Cat was silent. He could not see her, he could not hear her – he could not know whether she was smiling shyly at him, or whether she scowled or grimaced at the mere idea, or whether she was softly crying. He had to touch her.
He moved as gracefully as possible so as not to startle her or the priest, but in a bound he was at her feet, his knees on the hem of her gown. He could feel the warmth of her own knees against his chest, but it was her hands he wanted. Her hands were all he truly knew of her.
She could have pulled them well away, but he found them and held them fast, though they struggled in his hands like angry fish. He pressed them against his closed eyes, dimly hoping he would thus be able to see her better. He did not think the priest would let him touch her for long.

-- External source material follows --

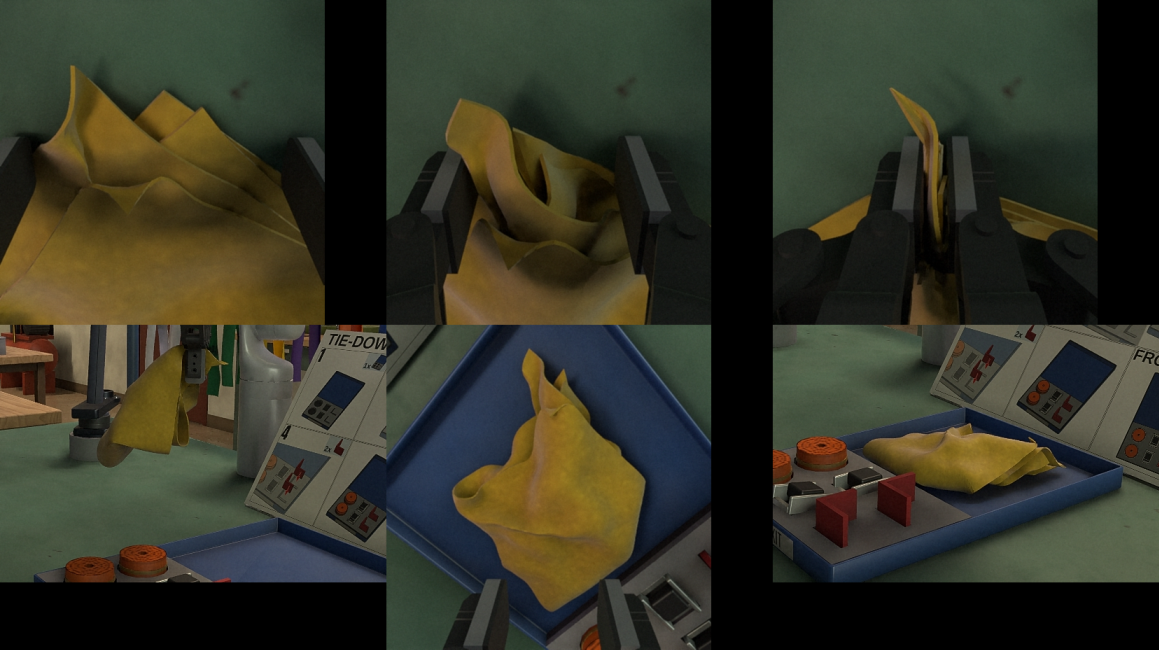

The last time he had touched her, he had felt such agony that he had let go of her hand. He was startled to find that she was still in pain, and surprised too that the fire in her did not come leaping up to meet him as it always had, but brooded away inside of her, and he had to go deep to find it.
Nor was it the bright, dancing fire he had put into her. It smoldered, sullen, like a fire buried beneath the earth and too long deprived of air. Its heart was no bright ember, nor even a light lump of charcoal eager for a flame, but a fire he scarcely recognized – something heavy and oozing, infernally hot, and dark and glassy at its crackling edges.
“Let it breathe, Cat!” he gasped, though he scarcely knew what he meant himself. “Don’t be afraid!”
Catan moaned, and he could feel her misery. The priest was scolding him, but he scarcely heard. He was certain he could help her understand if only he could touch her – but not only her hands. He needed to touch her face, touch her neck, touch her back, touch her hips, touch all the rest of her – and not only with his hands.
But he had only her hands, and he had only a moment. He brought her hands to his lips and kissed each of her fingers one by one, desperately, and when he had kissed all eight he whispered, “Let me touch you.”
That had not been the most diplomatic thing to say in the presence of a priest. Suddenly a hand hooked itself beneath his collar, and a surprisingly strong arm hoisted him to his feet.
“I will not allow you to distress her.”
“I won’t hurt her!” he sobbed.
“Nor hurt her. Come with me, Friend.”
“Cat!” He could hear her short, gasping breaths, and he knew she was crying.
But the Abbot took his elbow and led him away. “If you love her, you will realize that touching her is not the most important thing. When you are able to say to her, as Ruth said to Naomi, ‘Thy people shall be my people, and thy God my God,’ then you may look to her to be your wife, if she will have you. Only afterwards may you permit yourself to touch her.”
“I only want her to trust me…”
“You will have time enough to earn her trust,” the priest said grimly. “Now come away with me.”